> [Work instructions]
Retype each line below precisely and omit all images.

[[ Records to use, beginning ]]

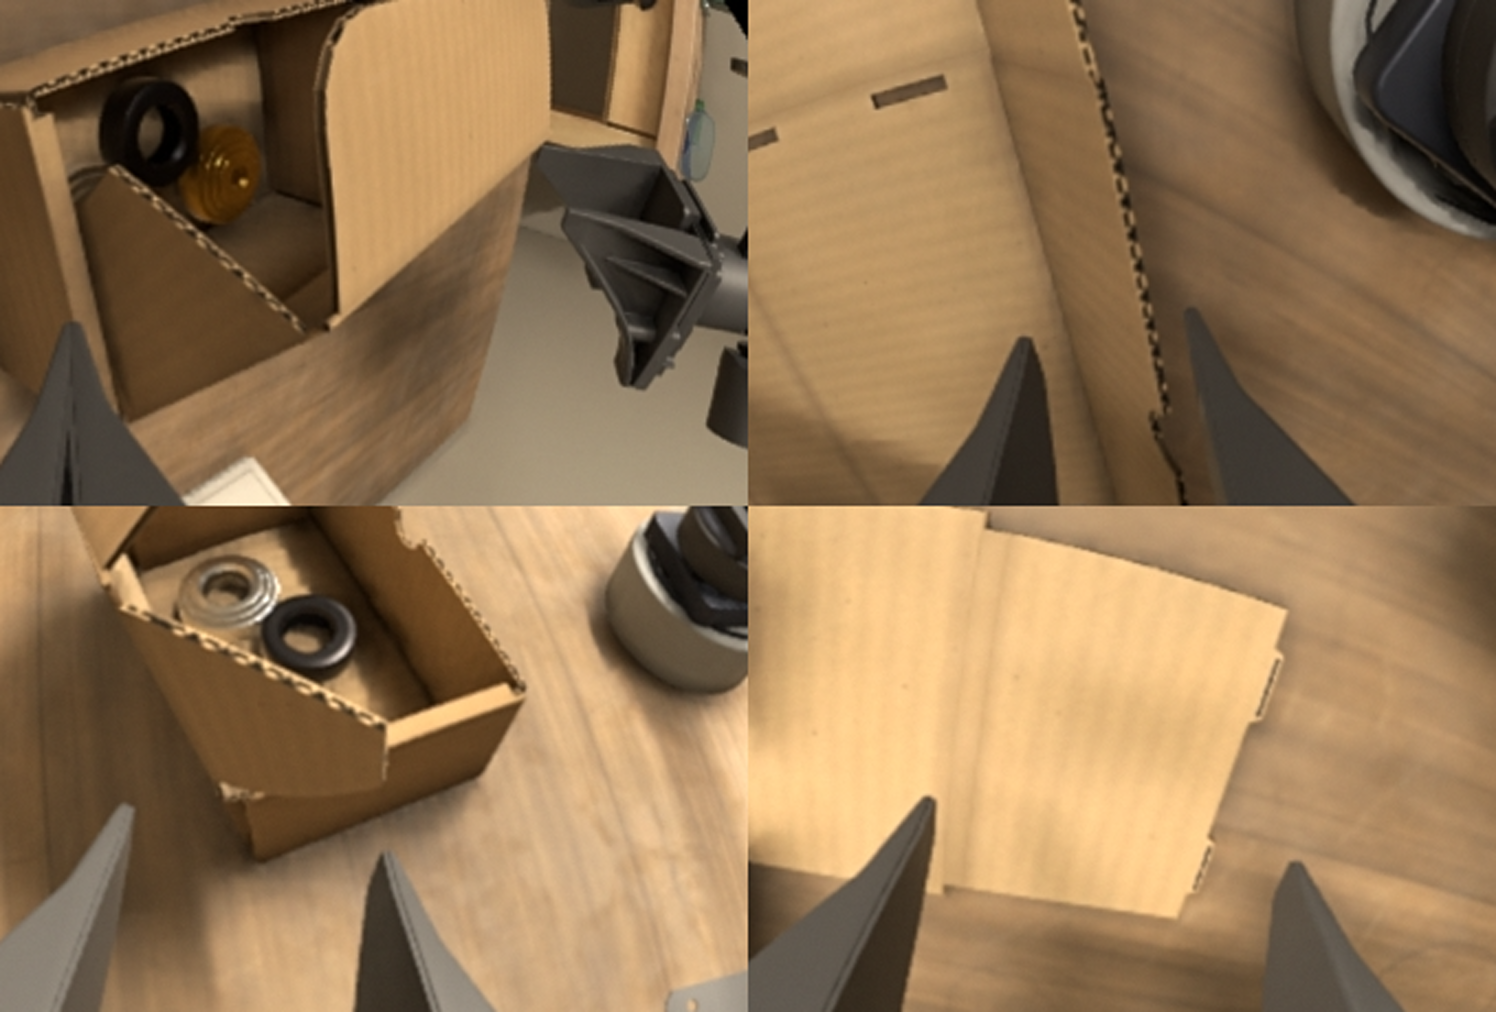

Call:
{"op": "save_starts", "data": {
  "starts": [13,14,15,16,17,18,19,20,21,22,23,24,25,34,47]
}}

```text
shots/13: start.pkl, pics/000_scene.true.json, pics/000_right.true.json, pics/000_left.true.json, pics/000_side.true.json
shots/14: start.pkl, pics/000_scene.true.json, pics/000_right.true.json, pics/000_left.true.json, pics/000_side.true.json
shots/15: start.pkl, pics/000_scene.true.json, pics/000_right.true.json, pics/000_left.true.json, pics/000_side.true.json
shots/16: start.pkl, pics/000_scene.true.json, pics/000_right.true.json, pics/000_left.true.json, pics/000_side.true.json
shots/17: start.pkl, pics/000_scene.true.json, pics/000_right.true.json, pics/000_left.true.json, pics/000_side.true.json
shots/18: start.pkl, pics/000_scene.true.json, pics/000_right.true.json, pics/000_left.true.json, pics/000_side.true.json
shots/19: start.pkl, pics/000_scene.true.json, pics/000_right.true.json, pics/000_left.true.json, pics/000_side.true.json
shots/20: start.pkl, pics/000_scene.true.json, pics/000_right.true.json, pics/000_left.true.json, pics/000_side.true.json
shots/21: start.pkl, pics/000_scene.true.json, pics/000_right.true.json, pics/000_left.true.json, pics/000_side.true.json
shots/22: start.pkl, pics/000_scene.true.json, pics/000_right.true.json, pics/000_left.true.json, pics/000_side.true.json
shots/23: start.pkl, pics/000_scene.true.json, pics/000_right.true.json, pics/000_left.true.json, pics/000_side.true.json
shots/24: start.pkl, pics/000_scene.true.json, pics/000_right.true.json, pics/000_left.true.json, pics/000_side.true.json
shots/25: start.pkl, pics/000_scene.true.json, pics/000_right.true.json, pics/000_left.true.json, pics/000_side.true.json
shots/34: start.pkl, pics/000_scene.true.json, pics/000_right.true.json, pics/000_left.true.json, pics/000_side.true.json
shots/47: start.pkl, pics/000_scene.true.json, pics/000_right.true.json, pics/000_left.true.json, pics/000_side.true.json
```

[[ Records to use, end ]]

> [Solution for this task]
Call:
{"op": "save_starts", "data": {
  "starts": [13,14,15,16,17,18,19,20,21,22,23,24,25,34,47]
}}

```text
shots/13: start.pkl, pics/000_scene.true.json, pics/000_right.true.json, pics/000_left.true.json, pics/000_side.true.json
shots/14: start.pkl, pics/000_scene.true.json, pics/000_right.true.json, pics/000_left.true.json, pics/000_side.true.json
shots/15: start.pkl, pics/000_scene.true.json, pics/000_right.true.json, pics/000_left.true.json, pics/000_side.true.json
shots/16: start.pkl, pics/000_scene.true.json, pics/000_right.true.json, pics/000_left.true.json, pics/000_side.true.json
shots/17: start.pkl, pics/000_scene.true.json, pics/000_right.true.json, pics/000_left.true.json, pics/000_side.true.json
shots/18: start.pkl, pics/000_scene.true.json, pics/000_right.true.json, pics/000_left.true.json, pics/000_side.true.json
shots/19: start.pkl, pics/000_scene.true.json, pics/000_right.true.json, pics/000_left.true.json, pics/000_side.true.json
shots/20: start.pkl, pics/000_scene.true.json, pics/000_right.true.json, pics/000_left.true.json, pics/000_side.true.json
shots/21: start.pkl, pics/000_scene.true.json, pics/000_right.true.json, pics/000_left.true.json, pics/000_side.true.json
shots/22: start.pkl, pics/000_scene.true.json, pics/000_right.true.json, pics/000_left.true.json, pics/000_side.true.json
shots/23: start.pkl, pics/000_scene.true.json, pics/000_right.true.json, pics/000_left.true.json, pics/000_side.true.json
shots/24: start.pkl, pics/000_scene.true.json, pics/000_right.true.json, pics/000_left.true.json, pics/000_side.true.json
shots/25: start.pkl, pics/000_scene.true.json, pics/000_right.true.json, pics/000_left.true.json, pics/000_side.true.json
shots/34: start.pkl, pics/000_scene.true.json, pics/000_right.true.json, pics/000_left.true.json, pics/000_side.true.json
shots/47: start.pkl, pics/000_scene.true.json, pics/000_right.true.json, pics/000_left.true.json, pics/000_side.true.json
```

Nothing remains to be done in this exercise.